Das Atomkraftwerk Obrigheim in Nordbaden ist am Mittwochmorgen endgültig vom Netz gegangen. Nach Stade ist es das zweite deutsche Atomkraftwerk, das nach dem Atomkonsens abgeschaltet wurde. Doch die Sicherheitsmängel in Atomkraftwerken sind gravierend, so auch in Obrigheim, dem ältesten kommerziell betriebenen Atomkraftwerk in Deutschland.

Das Material des Reaktorkessels ist spröde geworden. Es gibt keinerlei Sicherheitsvorkehrungen für den Fall, dass der Reaktorkessel bricht.
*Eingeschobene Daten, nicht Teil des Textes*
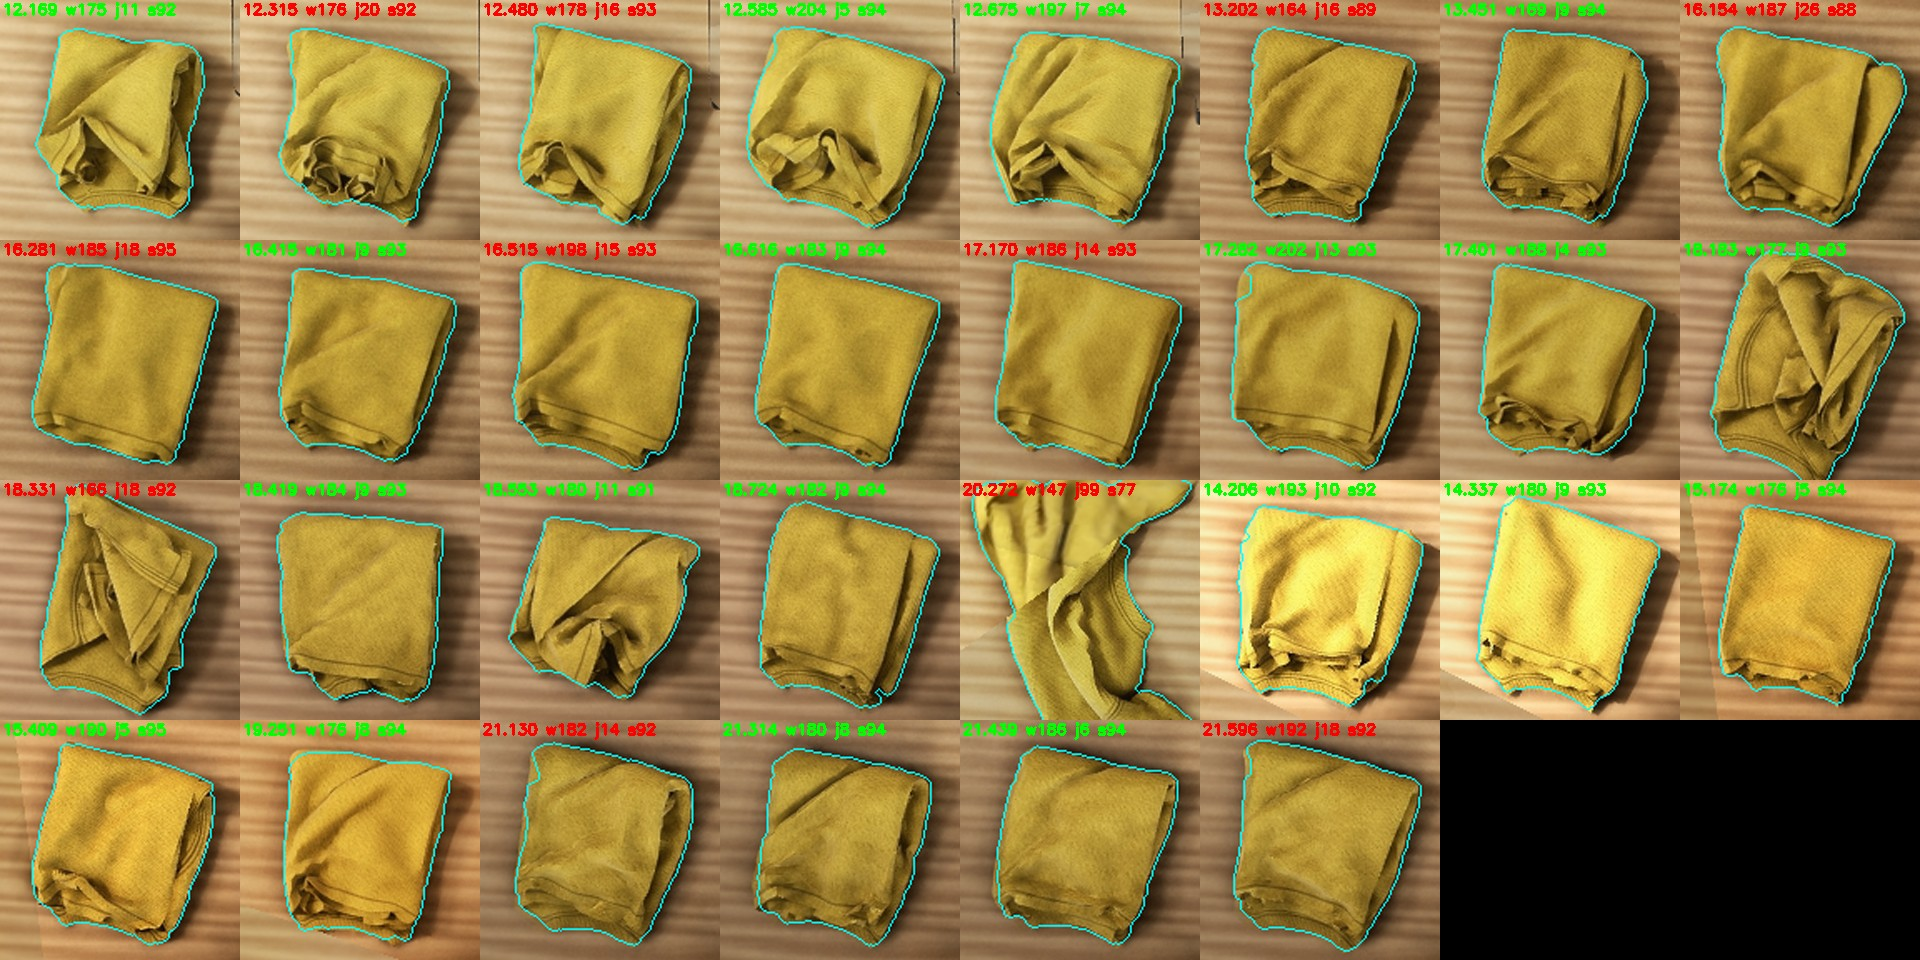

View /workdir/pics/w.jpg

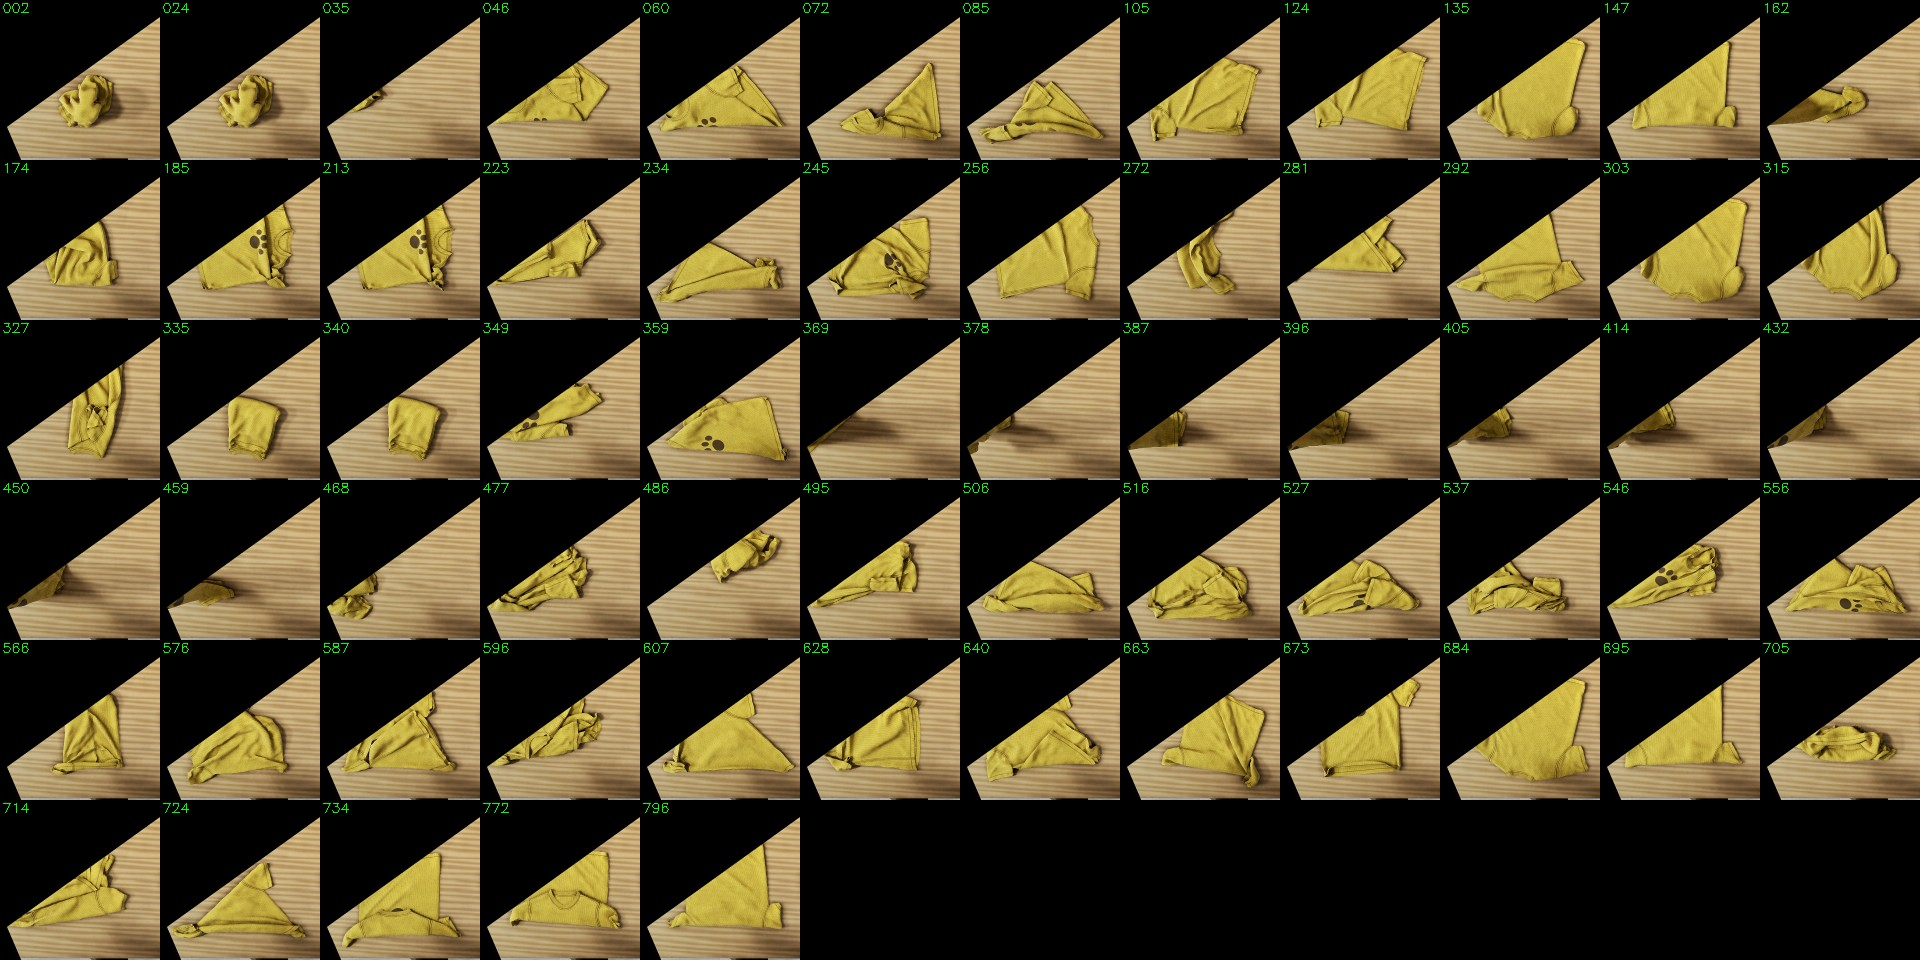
Ein Super-GAU wäre vorprogrammiert. Doch das ist bei weitem nicht die einzige Gefahr, die von einem Atomkraftwerk ausgeht. Wie ein roter Faden ziehen sich Fehler und das Bestreben, Störfälle zu vertuschen durch die Geschichte der Atomkraft.

Menschliches Versagen und alternde Reaktoren sind Gründe für die größten Sicherheitsprobleme. Terrorgefahr stellt ein zusätzliches Risiko dar. Materialfehler entstehen durch intensive Neutronen-Bestrahlung, dauernde Hitze und hohen Druck. Normalerweise fällt ein solcher Fehler erst bei Eintreten eines Störfalls auf, zum Beispiel wenn eine Leitung bricht wie jüngst in Sellafield.

Das Risiko alterungsbedingter Unfälle steigt ab dem 20. Laufzeitjahr. Das betrifft 14 von 18 deutschen Reaktoren. Unter Ertragsdruck heben die Betreiber von Atomkraftwerken die thermale Leistung von Reaktoren an. Das führt zu mehr Kernspaltungen, mehr radioaktivem Material und größerer Hitze im Reaktorkern. Unterm Strich bedeutet das weniger Sicherheit. Die Vielfalt der Sicherheitsprobleme lässt nur einen Schluss zu: Die Atomkraftwerke müssen so schnell wie technisch möglich abgeschaltet werden.